Saturday, January 14, 2012

Review: The Summer Garden by Paullina Simons

We're home!  David and I went on a cruise this past week with my MIL (Donna), BIL (Bryan), FSIL (Christine), and cousin-in-law (Amy).  It was awesome!  I have tons of pictures but they will be for the next few entries.  Today I'm going to do a wrap-up of the trilogy that I was reading when last I posted, with book three of the trilogy and my second new book of the year -- The Summer Garden by Paullina Simons.

Note: This review contains spoilers of The Bronze Horseman and Tatiana and Alexander.  If you haven't read them, get yourself to a bookstore and skip this review.
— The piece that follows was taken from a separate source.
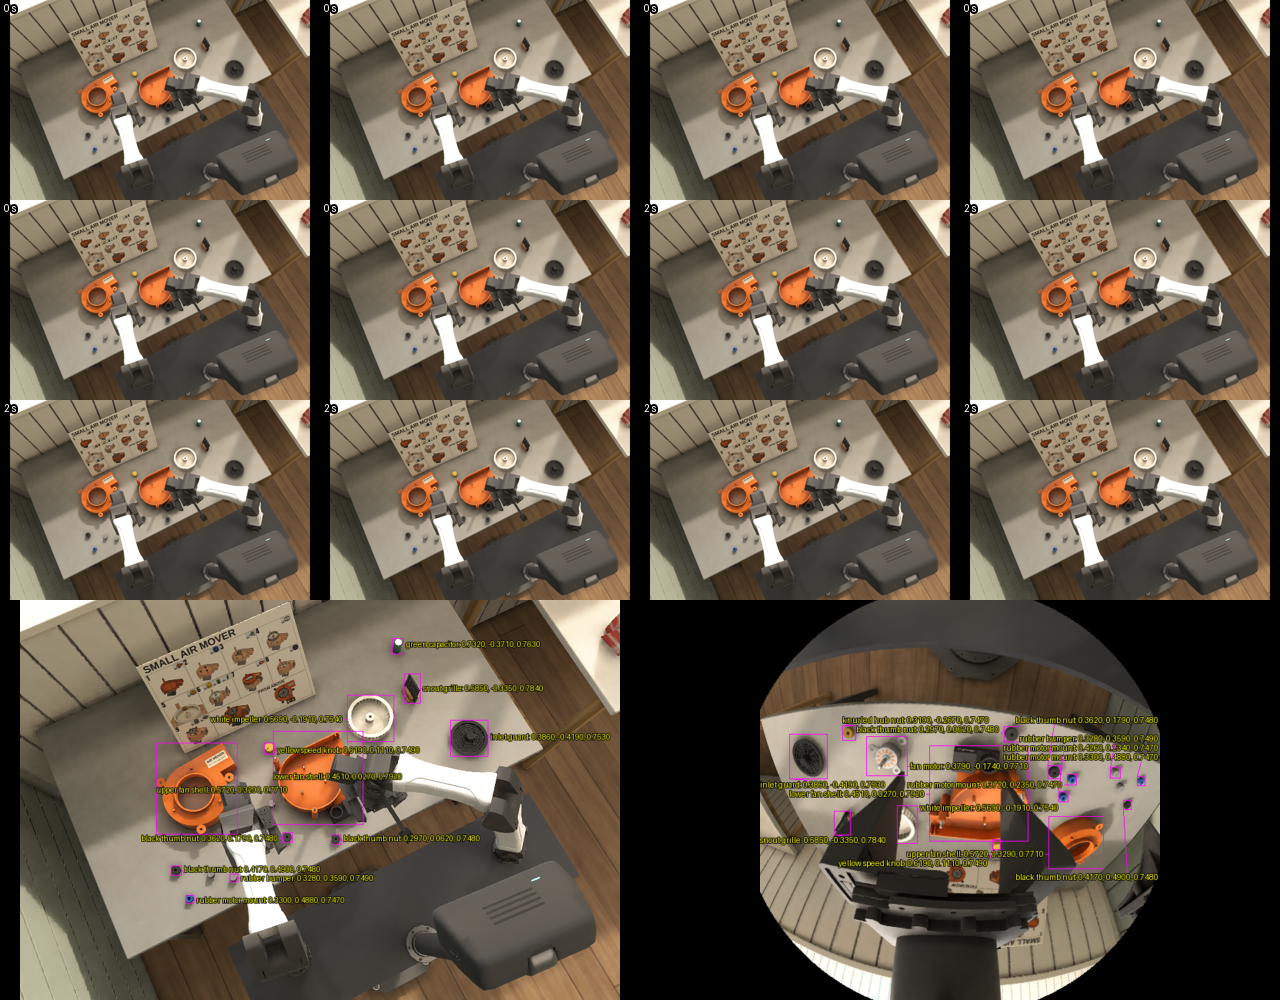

World War II has finally ground to a close, and Tatiana and Alexander have been miraculously reunited with each other and sent "home" to the United States of America, to begin their lives together as Alexander and Tatiana Barrington, with their four-year-old son, Anthony.  Still only in their twenties, they have decades of life left.  Except that war has aged them prematurely, they have spent only one month together since their marriage five years ago, they hardly know each other, and both are still haunted by the terrors inflicted on them by Nazi Germany and the Soviet Union.  When their original belief was that they had only a month of marriage to enjoy, what happens when they try to make a lifetime together, to live the American dream, having no idea how to relinquish the past?

Several people said that they were disappointed in this book -- that the passionate love story of Tatiana and Alexander was tainted with the cold hard facts that age, war, conflict, pain, can whittle away at true love until it is brittle and breaking.  I was not crushed.  While I was sad to find that their "true love" of TBH and T&A was changing, that was real.  It was unrealistic to expect Alexander to remain the same person after years shackled and beaten at one prison or the next, or to think that Tania would never carry any lasting pain and misery from losing her entire family during the seige of Leningrad.  To watch them struggle and learn to live with each other was maybe not as "romantic" as the previous two novels, but it was real.

I do wish the book had been about 20% shorter.  I didn't really care that much about their son, Anthony, nor about his military career or Vietnam or any of that.  I felt that once their children started growing up, the story sort of went all sorts of haywire.  But that's a personal preference.

I'd give TSG 3.5 stars, and the whole trilogy an overall rating of 4.